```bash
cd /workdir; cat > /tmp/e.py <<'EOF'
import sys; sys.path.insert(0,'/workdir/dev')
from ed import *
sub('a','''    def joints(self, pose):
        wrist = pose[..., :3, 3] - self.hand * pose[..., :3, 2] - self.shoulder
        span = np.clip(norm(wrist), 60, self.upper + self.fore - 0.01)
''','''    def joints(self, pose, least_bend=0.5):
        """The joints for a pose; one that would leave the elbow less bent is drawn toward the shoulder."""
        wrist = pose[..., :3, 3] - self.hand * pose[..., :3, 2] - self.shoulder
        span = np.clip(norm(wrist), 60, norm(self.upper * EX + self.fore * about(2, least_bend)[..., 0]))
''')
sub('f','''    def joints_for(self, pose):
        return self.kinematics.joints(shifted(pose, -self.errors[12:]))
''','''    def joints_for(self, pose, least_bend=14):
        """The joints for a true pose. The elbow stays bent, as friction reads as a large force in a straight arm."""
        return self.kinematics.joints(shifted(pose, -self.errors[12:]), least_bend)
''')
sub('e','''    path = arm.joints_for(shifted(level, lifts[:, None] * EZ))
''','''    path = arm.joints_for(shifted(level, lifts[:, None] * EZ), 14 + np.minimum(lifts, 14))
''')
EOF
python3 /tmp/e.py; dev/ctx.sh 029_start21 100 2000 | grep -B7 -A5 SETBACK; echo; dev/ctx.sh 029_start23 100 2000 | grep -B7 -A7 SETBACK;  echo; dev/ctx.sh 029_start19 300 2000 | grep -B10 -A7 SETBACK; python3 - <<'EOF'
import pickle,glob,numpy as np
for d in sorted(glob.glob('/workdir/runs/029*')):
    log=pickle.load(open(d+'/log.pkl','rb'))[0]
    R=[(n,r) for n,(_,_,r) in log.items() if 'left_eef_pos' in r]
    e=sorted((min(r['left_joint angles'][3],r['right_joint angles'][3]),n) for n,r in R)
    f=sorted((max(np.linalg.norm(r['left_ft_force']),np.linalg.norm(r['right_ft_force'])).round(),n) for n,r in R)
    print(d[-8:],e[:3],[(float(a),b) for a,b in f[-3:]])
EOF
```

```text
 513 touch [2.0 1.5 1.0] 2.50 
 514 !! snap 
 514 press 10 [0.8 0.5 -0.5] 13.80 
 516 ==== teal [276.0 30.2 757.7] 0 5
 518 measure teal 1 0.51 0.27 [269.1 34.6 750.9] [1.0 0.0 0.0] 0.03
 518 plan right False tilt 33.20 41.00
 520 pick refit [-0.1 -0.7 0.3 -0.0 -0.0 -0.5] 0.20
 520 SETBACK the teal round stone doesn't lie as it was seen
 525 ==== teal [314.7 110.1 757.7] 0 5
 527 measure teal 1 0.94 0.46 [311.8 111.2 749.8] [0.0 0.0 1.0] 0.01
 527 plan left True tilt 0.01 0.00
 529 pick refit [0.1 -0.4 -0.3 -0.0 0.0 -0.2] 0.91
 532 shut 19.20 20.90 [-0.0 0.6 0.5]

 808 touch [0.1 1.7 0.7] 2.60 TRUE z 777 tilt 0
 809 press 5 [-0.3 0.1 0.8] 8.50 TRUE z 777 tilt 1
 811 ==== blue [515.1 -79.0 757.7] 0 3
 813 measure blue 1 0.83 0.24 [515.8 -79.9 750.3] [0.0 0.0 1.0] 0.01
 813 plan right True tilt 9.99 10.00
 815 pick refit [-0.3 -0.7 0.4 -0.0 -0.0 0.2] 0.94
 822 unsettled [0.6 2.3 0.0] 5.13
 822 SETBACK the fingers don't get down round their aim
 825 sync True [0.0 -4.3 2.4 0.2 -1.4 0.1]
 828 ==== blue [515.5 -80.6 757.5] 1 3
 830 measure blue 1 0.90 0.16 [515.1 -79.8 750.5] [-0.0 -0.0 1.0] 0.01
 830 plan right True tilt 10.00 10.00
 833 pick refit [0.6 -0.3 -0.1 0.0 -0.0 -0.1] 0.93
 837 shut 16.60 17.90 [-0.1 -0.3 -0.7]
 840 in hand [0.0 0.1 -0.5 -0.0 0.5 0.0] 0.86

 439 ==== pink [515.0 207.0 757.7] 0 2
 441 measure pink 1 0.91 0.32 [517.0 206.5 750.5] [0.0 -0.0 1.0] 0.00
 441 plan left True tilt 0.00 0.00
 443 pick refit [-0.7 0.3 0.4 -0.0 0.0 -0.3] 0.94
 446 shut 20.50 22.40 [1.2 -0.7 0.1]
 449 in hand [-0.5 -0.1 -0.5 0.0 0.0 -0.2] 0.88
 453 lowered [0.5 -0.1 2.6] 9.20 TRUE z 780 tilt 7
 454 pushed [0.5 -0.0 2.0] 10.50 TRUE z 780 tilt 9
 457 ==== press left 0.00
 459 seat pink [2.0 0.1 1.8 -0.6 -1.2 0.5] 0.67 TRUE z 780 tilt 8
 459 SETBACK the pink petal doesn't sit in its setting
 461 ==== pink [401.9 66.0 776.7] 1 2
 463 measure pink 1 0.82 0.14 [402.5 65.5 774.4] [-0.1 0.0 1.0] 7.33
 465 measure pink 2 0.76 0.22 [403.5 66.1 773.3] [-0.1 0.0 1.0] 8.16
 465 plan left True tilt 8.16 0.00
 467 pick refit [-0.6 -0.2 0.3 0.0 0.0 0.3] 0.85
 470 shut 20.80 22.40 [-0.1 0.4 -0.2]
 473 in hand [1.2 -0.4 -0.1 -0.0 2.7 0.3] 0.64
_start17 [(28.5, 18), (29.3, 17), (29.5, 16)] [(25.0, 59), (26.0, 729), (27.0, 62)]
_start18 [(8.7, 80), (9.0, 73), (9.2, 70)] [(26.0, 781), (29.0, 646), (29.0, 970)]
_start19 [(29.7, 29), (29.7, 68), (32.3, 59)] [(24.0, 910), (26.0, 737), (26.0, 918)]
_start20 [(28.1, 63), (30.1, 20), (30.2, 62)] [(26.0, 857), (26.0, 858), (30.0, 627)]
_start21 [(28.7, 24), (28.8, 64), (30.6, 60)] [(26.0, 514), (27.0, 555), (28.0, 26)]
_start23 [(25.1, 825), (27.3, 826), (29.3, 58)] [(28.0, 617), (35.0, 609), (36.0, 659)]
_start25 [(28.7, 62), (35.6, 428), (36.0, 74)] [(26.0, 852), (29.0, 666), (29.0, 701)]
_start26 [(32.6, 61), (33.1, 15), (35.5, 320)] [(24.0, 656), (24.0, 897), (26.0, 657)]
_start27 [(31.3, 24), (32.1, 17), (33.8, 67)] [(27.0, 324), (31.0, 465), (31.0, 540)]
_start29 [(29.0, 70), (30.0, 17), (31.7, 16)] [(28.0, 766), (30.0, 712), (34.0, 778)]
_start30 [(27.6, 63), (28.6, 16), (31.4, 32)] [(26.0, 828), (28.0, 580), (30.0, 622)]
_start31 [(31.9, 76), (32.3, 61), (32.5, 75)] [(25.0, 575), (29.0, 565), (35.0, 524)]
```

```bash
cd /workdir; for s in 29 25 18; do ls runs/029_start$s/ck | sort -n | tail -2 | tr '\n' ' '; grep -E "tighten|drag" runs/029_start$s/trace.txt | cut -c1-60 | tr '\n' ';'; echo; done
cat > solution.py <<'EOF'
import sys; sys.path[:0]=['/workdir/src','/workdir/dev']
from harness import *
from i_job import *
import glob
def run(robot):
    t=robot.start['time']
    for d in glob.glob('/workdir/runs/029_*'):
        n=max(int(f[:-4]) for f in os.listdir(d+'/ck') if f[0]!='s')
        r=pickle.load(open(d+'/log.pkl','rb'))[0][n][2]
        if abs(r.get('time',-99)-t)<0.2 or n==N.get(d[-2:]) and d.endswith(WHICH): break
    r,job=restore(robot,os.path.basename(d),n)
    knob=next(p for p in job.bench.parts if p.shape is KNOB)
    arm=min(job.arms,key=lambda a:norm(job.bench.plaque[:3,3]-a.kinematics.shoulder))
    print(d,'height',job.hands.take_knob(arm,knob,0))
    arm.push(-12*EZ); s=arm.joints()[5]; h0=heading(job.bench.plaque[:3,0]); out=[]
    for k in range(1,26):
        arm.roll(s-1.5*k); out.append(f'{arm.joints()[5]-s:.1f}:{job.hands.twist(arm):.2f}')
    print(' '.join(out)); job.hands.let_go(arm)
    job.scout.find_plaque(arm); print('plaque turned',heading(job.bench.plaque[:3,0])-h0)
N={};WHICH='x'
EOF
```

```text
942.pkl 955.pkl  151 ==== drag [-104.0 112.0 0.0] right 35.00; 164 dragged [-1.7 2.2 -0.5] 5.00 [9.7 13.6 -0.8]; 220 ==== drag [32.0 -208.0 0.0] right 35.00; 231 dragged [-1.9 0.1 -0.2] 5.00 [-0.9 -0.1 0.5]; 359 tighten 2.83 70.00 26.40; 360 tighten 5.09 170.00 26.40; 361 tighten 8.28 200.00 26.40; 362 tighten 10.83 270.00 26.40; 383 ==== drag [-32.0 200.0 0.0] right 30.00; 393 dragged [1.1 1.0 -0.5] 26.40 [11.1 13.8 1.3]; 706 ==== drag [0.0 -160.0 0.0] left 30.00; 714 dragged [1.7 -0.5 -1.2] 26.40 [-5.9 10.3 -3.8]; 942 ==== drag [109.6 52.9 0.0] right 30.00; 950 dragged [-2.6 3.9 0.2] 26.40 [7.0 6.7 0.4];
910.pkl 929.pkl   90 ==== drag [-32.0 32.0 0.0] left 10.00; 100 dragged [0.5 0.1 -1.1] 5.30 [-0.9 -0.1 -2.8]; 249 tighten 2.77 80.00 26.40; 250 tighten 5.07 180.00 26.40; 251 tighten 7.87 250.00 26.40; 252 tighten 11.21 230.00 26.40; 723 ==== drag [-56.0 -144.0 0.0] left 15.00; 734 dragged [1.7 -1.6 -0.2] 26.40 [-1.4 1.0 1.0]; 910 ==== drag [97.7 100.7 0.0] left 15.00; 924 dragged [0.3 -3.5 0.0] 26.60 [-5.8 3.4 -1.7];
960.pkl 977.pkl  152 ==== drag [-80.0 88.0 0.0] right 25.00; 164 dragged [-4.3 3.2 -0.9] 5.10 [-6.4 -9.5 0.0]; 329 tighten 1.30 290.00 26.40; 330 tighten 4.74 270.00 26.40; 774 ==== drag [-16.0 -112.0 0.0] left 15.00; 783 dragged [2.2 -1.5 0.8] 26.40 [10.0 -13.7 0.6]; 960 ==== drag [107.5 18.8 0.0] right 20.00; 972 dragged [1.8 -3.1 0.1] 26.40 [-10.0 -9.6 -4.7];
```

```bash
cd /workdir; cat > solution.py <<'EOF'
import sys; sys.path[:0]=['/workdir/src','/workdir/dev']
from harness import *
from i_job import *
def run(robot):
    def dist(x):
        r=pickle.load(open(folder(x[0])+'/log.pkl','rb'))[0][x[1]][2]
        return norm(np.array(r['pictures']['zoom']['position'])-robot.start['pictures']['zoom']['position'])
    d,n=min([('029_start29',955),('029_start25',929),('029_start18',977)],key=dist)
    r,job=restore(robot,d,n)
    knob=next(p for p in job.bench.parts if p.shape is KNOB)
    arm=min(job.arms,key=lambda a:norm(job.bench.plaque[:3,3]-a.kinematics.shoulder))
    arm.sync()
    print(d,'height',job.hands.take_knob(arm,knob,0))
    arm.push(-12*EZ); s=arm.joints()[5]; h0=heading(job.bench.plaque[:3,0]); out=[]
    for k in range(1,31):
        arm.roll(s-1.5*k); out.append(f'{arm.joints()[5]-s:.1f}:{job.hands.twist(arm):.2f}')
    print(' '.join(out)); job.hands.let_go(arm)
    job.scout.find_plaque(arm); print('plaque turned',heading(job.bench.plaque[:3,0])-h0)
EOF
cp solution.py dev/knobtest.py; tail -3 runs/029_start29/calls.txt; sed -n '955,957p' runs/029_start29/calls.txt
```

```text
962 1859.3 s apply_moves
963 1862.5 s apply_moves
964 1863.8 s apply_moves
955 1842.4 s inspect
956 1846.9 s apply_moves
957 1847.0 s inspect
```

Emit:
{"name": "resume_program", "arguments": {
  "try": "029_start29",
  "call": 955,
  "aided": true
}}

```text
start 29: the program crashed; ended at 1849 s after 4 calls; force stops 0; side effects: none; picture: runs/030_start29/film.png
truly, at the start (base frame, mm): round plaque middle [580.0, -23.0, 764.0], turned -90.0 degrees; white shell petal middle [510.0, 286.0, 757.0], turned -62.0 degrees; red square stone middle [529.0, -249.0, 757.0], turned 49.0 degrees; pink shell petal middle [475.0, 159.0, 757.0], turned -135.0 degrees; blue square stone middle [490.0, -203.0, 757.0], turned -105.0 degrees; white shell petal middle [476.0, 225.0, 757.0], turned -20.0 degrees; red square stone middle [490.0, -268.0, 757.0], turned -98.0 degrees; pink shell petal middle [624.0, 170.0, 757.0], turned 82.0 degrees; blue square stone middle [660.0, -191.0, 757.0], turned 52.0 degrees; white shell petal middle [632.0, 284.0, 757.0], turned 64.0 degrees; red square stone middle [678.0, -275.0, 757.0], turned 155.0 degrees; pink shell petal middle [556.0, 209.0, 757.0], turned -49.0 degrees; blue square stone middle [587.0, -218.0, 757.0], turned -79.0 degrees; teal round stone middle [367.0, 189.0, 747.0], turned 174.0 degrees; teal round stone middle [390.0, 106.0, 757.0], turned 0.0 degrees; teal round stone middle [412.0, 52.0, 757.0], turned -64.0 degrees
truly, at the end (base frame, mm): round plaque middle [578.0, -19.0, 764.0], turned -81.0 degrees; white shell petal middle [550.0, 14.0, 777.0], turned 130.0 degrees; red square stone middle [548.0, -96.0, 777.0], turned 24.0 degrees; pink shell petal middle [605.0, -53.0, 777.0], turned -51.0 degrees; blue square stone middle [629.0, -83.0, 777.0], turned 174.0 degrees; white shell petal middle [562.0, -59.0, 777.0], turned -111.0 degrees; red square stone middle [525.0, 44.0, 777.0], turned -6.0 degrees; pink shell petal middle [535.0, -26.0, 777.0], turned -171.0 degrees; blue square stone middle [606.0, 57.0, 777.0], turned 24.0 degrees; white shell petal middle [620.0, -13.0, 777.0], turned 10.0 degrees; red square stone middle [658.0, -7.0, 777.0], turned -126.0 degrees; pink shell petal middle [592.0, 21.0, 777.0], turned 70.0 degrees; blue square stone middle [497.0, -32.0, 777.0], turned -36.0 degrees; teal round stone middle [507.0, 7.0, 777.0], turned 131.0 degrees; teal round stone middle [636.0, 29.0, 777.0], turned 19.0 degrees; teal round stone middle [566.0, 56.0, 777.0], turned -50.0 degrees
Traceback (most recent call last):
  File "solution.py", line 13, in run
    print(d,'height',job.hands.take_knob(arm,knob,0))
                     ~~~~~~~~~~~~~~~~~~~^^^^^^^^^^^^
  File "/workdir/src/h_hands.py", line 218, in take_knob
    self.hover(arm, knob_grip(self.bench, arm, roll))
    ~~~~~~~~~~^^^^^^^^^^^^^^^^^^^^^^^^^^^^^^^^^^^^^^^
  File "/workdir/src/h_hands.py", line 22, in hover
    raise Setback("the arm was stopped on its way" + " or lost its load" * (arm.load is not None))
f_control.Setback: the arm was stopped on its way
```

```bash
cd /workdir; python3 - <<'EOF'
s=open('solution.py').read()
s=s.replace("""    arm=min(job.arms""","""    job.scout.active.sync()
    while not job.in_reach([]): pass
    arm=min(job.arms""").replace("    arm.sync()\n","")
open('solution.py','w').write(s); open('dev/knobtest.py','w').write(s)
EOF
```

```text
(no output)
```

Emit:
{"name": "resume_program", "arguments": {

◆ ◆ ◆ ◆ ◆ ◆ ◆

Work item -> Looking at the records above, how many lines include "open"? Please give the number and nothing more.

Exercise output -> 5